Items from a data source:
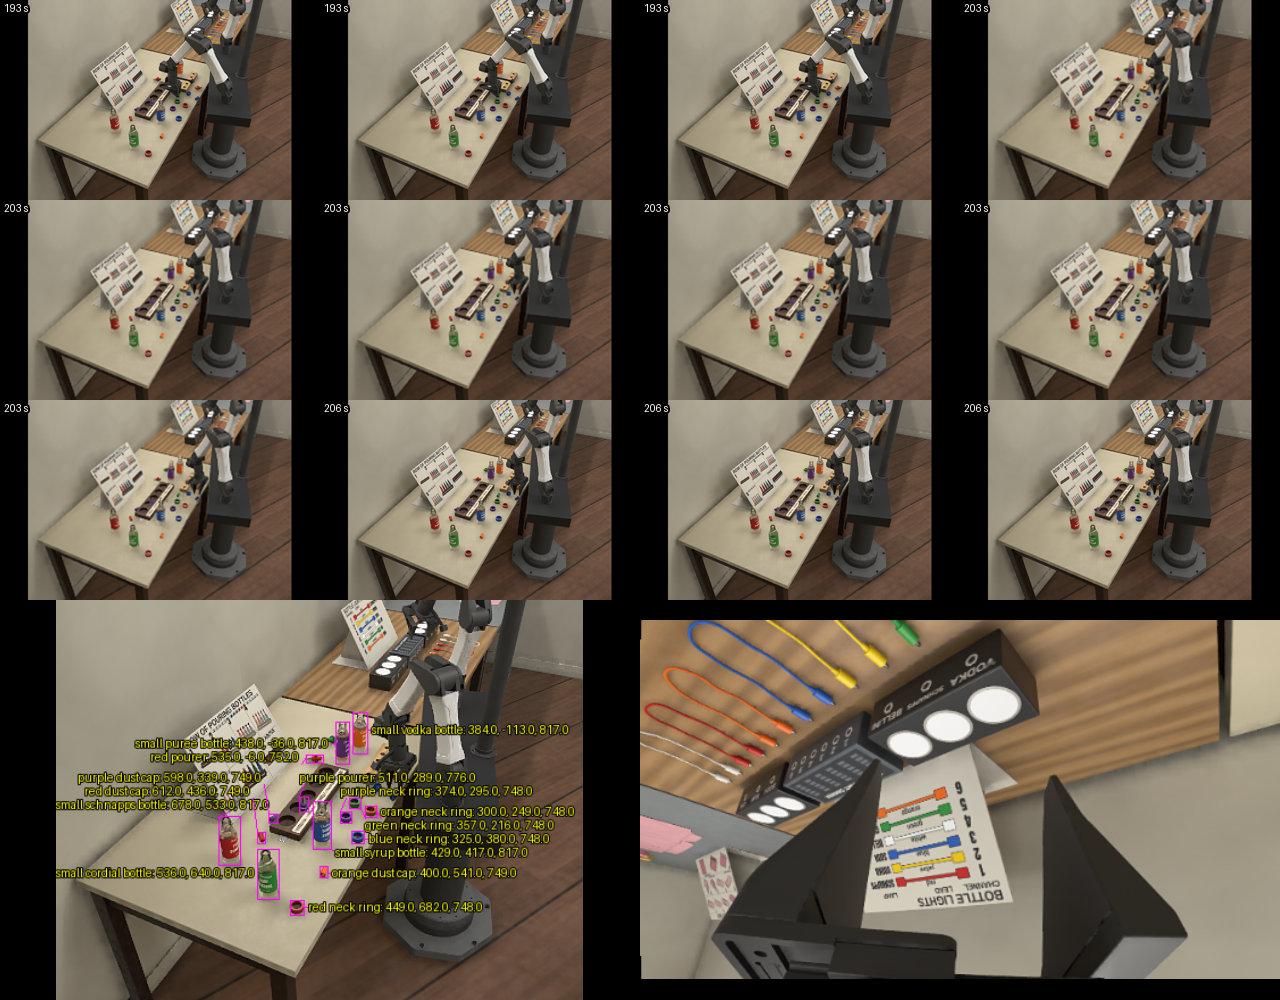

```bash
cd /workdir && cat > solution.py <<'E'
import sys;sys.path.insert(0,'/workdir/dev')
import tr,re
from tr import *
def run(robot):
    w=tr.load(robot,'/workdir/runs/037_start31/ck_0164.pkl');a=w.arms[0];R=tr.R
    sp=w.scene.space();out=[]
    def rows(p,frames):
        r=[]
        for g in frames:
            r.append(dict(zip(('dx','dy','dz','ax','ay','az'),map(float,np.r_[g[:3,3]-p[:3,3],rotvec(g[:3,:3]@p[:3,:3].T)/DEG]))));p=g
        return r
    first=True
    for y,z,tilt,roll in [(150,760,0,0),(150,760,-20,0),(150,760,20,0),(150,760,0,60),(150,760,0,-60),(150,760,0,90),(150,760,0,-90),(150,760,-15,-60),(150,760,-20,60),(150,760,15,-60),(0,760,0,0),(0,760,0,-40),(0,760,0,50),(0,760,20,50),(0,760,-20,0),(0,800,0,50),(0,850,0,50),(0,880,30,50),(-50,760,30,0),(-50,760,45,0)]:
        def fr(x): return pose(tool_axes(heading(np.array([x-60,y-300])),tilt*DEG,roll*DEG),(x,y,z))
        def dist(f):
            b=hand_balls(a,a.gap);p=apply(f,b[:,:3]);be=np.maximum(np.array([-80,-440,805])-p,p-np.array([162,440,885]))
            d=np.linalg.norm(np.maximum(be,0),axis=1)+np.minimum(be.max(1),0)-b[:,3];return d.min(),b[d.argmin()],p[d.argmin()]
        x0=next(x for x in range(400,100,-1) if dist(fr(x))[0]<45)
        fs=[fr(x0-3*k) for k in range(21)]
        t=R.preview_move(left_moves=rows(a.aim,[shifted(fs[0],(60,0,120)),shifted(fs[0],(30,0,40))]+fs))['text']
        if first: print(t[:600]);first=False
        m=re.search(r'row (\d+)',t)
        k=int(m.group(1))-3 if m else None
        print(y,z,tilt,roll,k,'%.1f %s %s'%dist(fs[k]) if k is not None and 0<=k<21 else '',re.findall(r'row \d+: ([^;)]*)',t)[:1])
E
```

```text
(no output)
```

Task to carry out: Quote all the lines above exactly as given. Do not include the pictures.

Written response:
```bash
cd /workdir && cat > solution.py <<'E'
import sys;sys.path.insert(0,'/workdir/dev')
import tr,re
from tr import *
def run(robot):
    w=tr.load(robot,'/workdir/runs/037_start31/ck_0164.pkl');a=w.arms[0];R=tr.R
    sp=w.scene.space();out=[]
    def rows(p,frames):
        r=[]
        for g in frames:
            r.append(dict(zip(('dx','dy','dz','ax','ay','az'),map(float,np.r_[g[:3,3]-p[:3,3],rotvec(g[:3,:3]@p[:3,:3].T)/DEG]))));p=g
        return r
    first=True
    for y,z,tilt,roll in [(150,760,0,0),(150,760,-20,0),(150,760,20,0),(150,760,0,60),(150,760,0,-60),(150,760,0,90),(150,760,0,-90),(150,760,-15,-60),(150,760,-20,60),(150,760,15,-60),(0,760,0,0),(0,760,0,-40),(0,760,0,50),(0,760,20,50),(0,760,-20,0),(0,800,0,50),(0,850,0,50),(0,880,30,50),(-50,760,30,0),(-50,760,45,0)]:
        def fr(x): return pose(tool_axes(heading(np.array([x-60,y-300])),tilt*DEG,roll*DEG),(x,y,z))
        def dist(f):
            b=hand_balls(a,a.gap);p=apply(f,b[:,:3]);be=np.maximum(np.array([-80,-440,805])-p,p-np.array([162,440,885]))
            d=np.linalg.norm(np.maximum(be,0),axis=1)+np.minimum(be.max(1),0)-b[:,3];return d.min(),b[d.argmin()],p[d.argmin()]
        x0=next(x for x in range(400,100,-1) if dist(fr(x))[0]<45)
        fs=[fr(x0-3*k) for k in range(21)]
        t=R.preview_move(left_moves=rows(a.aim,[shifted(fs[0],(60,0,120)),shifted(fs[0],(30,0,40))]+fs))['text']
        if first: print(t[:600]);first=False
        m=re.search(r'row (\d+)',t)
        k=int(m.group(1))-3 if m else None
        print(y,z,tilt,roll,k,'%.1f %s %s'%dist(fs[k]) if k is not None and 0<=k<21 else '',re.findall(r'row \d+: ([^;)]*)',t)[:1])
E
```

```text
(no output)
```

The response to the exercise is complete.